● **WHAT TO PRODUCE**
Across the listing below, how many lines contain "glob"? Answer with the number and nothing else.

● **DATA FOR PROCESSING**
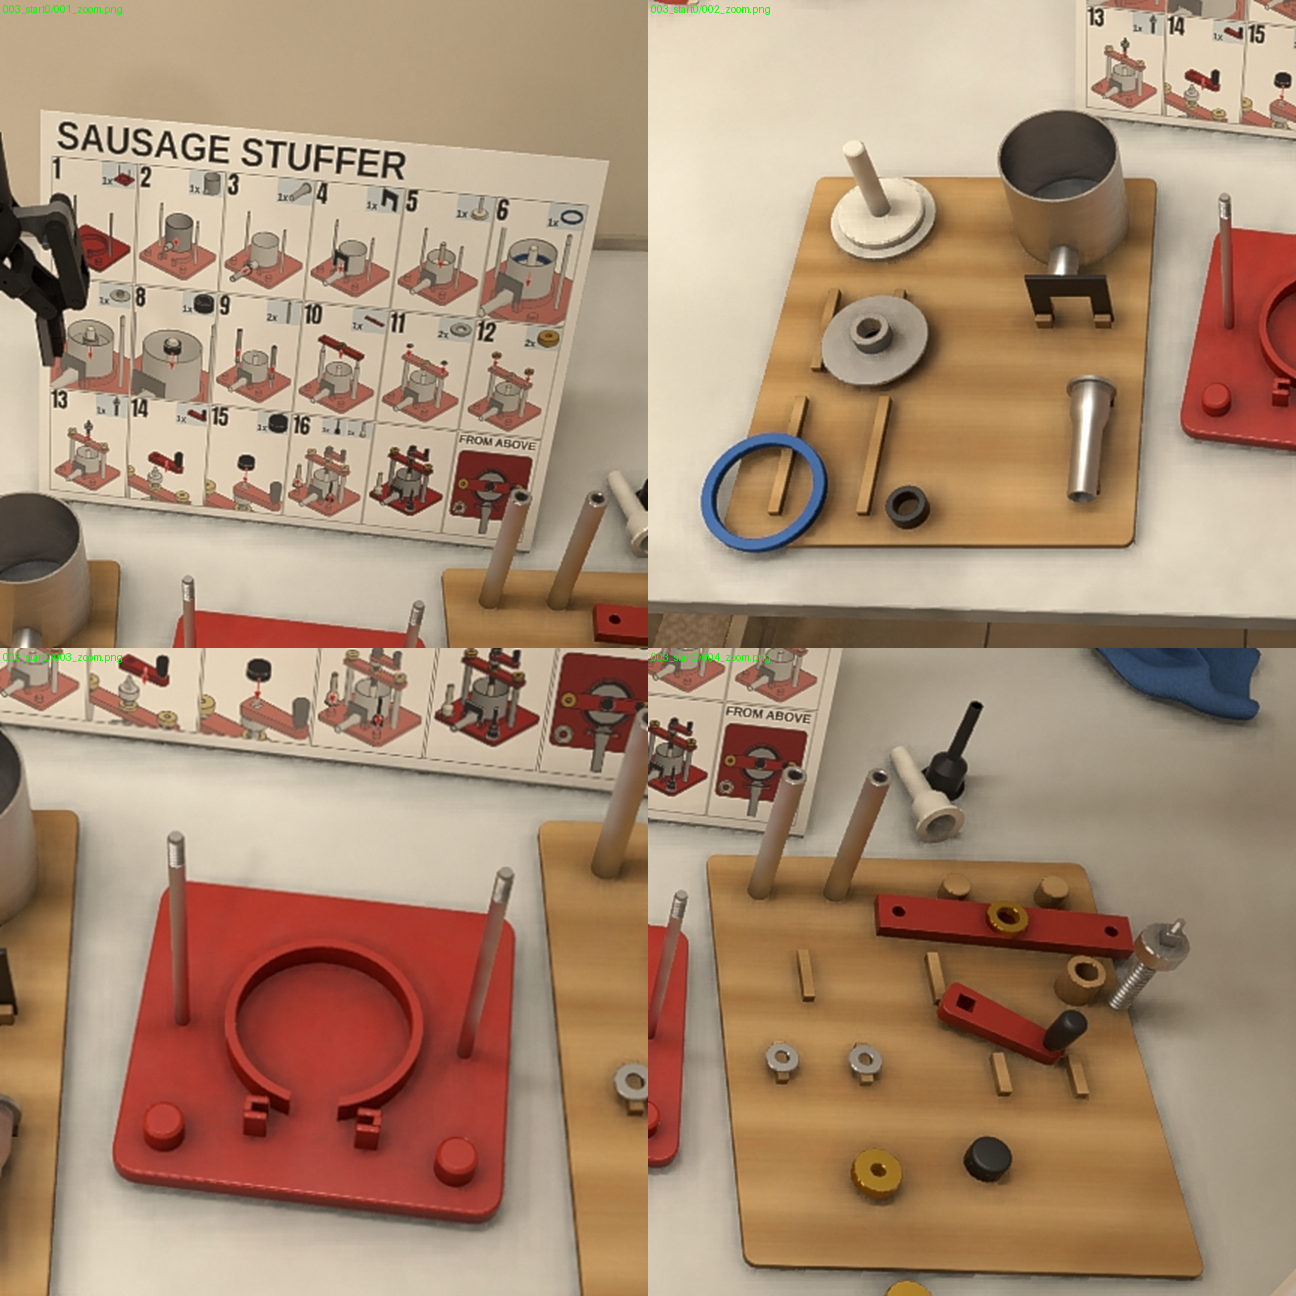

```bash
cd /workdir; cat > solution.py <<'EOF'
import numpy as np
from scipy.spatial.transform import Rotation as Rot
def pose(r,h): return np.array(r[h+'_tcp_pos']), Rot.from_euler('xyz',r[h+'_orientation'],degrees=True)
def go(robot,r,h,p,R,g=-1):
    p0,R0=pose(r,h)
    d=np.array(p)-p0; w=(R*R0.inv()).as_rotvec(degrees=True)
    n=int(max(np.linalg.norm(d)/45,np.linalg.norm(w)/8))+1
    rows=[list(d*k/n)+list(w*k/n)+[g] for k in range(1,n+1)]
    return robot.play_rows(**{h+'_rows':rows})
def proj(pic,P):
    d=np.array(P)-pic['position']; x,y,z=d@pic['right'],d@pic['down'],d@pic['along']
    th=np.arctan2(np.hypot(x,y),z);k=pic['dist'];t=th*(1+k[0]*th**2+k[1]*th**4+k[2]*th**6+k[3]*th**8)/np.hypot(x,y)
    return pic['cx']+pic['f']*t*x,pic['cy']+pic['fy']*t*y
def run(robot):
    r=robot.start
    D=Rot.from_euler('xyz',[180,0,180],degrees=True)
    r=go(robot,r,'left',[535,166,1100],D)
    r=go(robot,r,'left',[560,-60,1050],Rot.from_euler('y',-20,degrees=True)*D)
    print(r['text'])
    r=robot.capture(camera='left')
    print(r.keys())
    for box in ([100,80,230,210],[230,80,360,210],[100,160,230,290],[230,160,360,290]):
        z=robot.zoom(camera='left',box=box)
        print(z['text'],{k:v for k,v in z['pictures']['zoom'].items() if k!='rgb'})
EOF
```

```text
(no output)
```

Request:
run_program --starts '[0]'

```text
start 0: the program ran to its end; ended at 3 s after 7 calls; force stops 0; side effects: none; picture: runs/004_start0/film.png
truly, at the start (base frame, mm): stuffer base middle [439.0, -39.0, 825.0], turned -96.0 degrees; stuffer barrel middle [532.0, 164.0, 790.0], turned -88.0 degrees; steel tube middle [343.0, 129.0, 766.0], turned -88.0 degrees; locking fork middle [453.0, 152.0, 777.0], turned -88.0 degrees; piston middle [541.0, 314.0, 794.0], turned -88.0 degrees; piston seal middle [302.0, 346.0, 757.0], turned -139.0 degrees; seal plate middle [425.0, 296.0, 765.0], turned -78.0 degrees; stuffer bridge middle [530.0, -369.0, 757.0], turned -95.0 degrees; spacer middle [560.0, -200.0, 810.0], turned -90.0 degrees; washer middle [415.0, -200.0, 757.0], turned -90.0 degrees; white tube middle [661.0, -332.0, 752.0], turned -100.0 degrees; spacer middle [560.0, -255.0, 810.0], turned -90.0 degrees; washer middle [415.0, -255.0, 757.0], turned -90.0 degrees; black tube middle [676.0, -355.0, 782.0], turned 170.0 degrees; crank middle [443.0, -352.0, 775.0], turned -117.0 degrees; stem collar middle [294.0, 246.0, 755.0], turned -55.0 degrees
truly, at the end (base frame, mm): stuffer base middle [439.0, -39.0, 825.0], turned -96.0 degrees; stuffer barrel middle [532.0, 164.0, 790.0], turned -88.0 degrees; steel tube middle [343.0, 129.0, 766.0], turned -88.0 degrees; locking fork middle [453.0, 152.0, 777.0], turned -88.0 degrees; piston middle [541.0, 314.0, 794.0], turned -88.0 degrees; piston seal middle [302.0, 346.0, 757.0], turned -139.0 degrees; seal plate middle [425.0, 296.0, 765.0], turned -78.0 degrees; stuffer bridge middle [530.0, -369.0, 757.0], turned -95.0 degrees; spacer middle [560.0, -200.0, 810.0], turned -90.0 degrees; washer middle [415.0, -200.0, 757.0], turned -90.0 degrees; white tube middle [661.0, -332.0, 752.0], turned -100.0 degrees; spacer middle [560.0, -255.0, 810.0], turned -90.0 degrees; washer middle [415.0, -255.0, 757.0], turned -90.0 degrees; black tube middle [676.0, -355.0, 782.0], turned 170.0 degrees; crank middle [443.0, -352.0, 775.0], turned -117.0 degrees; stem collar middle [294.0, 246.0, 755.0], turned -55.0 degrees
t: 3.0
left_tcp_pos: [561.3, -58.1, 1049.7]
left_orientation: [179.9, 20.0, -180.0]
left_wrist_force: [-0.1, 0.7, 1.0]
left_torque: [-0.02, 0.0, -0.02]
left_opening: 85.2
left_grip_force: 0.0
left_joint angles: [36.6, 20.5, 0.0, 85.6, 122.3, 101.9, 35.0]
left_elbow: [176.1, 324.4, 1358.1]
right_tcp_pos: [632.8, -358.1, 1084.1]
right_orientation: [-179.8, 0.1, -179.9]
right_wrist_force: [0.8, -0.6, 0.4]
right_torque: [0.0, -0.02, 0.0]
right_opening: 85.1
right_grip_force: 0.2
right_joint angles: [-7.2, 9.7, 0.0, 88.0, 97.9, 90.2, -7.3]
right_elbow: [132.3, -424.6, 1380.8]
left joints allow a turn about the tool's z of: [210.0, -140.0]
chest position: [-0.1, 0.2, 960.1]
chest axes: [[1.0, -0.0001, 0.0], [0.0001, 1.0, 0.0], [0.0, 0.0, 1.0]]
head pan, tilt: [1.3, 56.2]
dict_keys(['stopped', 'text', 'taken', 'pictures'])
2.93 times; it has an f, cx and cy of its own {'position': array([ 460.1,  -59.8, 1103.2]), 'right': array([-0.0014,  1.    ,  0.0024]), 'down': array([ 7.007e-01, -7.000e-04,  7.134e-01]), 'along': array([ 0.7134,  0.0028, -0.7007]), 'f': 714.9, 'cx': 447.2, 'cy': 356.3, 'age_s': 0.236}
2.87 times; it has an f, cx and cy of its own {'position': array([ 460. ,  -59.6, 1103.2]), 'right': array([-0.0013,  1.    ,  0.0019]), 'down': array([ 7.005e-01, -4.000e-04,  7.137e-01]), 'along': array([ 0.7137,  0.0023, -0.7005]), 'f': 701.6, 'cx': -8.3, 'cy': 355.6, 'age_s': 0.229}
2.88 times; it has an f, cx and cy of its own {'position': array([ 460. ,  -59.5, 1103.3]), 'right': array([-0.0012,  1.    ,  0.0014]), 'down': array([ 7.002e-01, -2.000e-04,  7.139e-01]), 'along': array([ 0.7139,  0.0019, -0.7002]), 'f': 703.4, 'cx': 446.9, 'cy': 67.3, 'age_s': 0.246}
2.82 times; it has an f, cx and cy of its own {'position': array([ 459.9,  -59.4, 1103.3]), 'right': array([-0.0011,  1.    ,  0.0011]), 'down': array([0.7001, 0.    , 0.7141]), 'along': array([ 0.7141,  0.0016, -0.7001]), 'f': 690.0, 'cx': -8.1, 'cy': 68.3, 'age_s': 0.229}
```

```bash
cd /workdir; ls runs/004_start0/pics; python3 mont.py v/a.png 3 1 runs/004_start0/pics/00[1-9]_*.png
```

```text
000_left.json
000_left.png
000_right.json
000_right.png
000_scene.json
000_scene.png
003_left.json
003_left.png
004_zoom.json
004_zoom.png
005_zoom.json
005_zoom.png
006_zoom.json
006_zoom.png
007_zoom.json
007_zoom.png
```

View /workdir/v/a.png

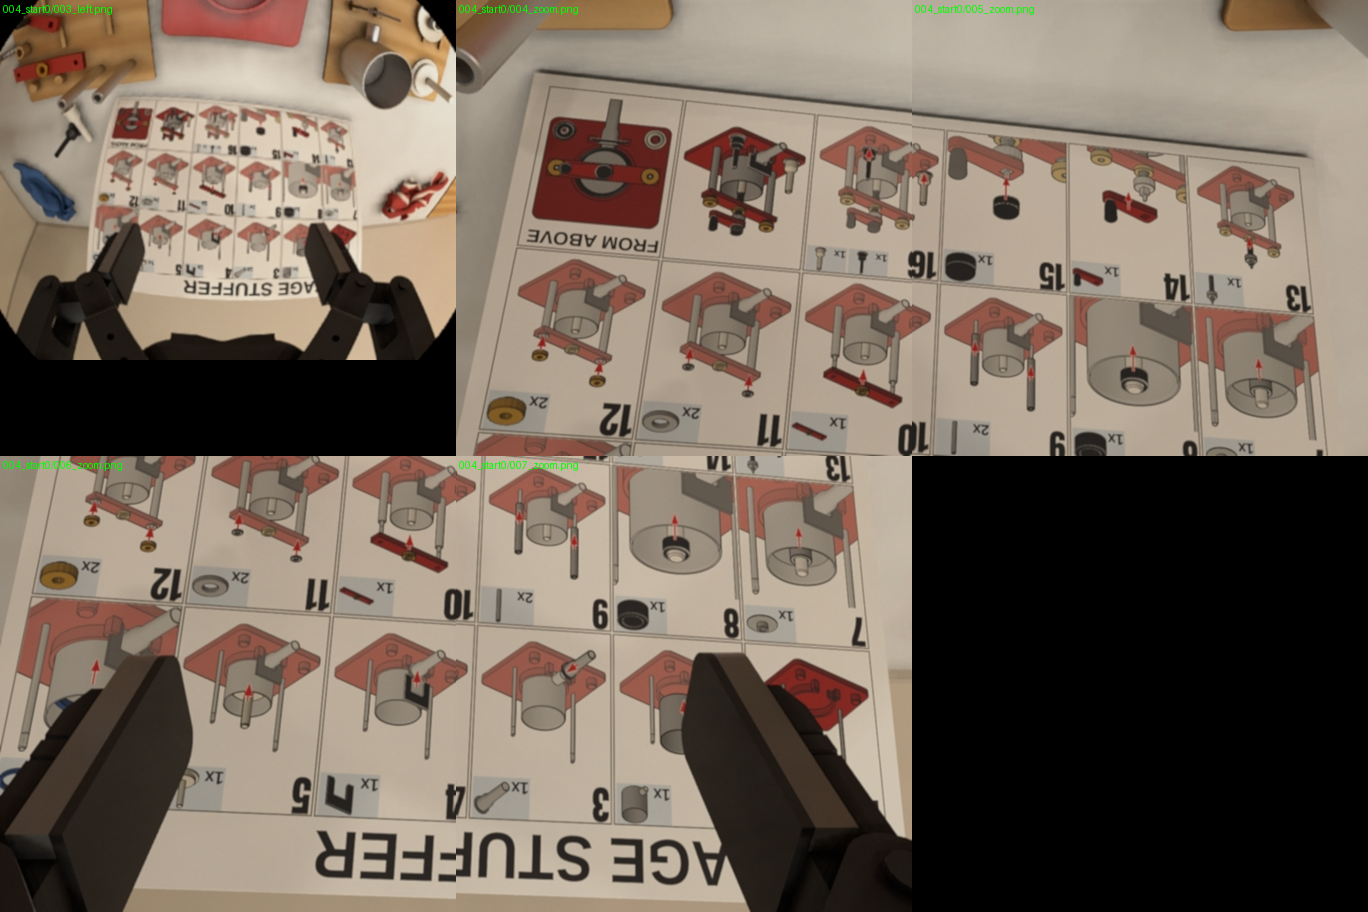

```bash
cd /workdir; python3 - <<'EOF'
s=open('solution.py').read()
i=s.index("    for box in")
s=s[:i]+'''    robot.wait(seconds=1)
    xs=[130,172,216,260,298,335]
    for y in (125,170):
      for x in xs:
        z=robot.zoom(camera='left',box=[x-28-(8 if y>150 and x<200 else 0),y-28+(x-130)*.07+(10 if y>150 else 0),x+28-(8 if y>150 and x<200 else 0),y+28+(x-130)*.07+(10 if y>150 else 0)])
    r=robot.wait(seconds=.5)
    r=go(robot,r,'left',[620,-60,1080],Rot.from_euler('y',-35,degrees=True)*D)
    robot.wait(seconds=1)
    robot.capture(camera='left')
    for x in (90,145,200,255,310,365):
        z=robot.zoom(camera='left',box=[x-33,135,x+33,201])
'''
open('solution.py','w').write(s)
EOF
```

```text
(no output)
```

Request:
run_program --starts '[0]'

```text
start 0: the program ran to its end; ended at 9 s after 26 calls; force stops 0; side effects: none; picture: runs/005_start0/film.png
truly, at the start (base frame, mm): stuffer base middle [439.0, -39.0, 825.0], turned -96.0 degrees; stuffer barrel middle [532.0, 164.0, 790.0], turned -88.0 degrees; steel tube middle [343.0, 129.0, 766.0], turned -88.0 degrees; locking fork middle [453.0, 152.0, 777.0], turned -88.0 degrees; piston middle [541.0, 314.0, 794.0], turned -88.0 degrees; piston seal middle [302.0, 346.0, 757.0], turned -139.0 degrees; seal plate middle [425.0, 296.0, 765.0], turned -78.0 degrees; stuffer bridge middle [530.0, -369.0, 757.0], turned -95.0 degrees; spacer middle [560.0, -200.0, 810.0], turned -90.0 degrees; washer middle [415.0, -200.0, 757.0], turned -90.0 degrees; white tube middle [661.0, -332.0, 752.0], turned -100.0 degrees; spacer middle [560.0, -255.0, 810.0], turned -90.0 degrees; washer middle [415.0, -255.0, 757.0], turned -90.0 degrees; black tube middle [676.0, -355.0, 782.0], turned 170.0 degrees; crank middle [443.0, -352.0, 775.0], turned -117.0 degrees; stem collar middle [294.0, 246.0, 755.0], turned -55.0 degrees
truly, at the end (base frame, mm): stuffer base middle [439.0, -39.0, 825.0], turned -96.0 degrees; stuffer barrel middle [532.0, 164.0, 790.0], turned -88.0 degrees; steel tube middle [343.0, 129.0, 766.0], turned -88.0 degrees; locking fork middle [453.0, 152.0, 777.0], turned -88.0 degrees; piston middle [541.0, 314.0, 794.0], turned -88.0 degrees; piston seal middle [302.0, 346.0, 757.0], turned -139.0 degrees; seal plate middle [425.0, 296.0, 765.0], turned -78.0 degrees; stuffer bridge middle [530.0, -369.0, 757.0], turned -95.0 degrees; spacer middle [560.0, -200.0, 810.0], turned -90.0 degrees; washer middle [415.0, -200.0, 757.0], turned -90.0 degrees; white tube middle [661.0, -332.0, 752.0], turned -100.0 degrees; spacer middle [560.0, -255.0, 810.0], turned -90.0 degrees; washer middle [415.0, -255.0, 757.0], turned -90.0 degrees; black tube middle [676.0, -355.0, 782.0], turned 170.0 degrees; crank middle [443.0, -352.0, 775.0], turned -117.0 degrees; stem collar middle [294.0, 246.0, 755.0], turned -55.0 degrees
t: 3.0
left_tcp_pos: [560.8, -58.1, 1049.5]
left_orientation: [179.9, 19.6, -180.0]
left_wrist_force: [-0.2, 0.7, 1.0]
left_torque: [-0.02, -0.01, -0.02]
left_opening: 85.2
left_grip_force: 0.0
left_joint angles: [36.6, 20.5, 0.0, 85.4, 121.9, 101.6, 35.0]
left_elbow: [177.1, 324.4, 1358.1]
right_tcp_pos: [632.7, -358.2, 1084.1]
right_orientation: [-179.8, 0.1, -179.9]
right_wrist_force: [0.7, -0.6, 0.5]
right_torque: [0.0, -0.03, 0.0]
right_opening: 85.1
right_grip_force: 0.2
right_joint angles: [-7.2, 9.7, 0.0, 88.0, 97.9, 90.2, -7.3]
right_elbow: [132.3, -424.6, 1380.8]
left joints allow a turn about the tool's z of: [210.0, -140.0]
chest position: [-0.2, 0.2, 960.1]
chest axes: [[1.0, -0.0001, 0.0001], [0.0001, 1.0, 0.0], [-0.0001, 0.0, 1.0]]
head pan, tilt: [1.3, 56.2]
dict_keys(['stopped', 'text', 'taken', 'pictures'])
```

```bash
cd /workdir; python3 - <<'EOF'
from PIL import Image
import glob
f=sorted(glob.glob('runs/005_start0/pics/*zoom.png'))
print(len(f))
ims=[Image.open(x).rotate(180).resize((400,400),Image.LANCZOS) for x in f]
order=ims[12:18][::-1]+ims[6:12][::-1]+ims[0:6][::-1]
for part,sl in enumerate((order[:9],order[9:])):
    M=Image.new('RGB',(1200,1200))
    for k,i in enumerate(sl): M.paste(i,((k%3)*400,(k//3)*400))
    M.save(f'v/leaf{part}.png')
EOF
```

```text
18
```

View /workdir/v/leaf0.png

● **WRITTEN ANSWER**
2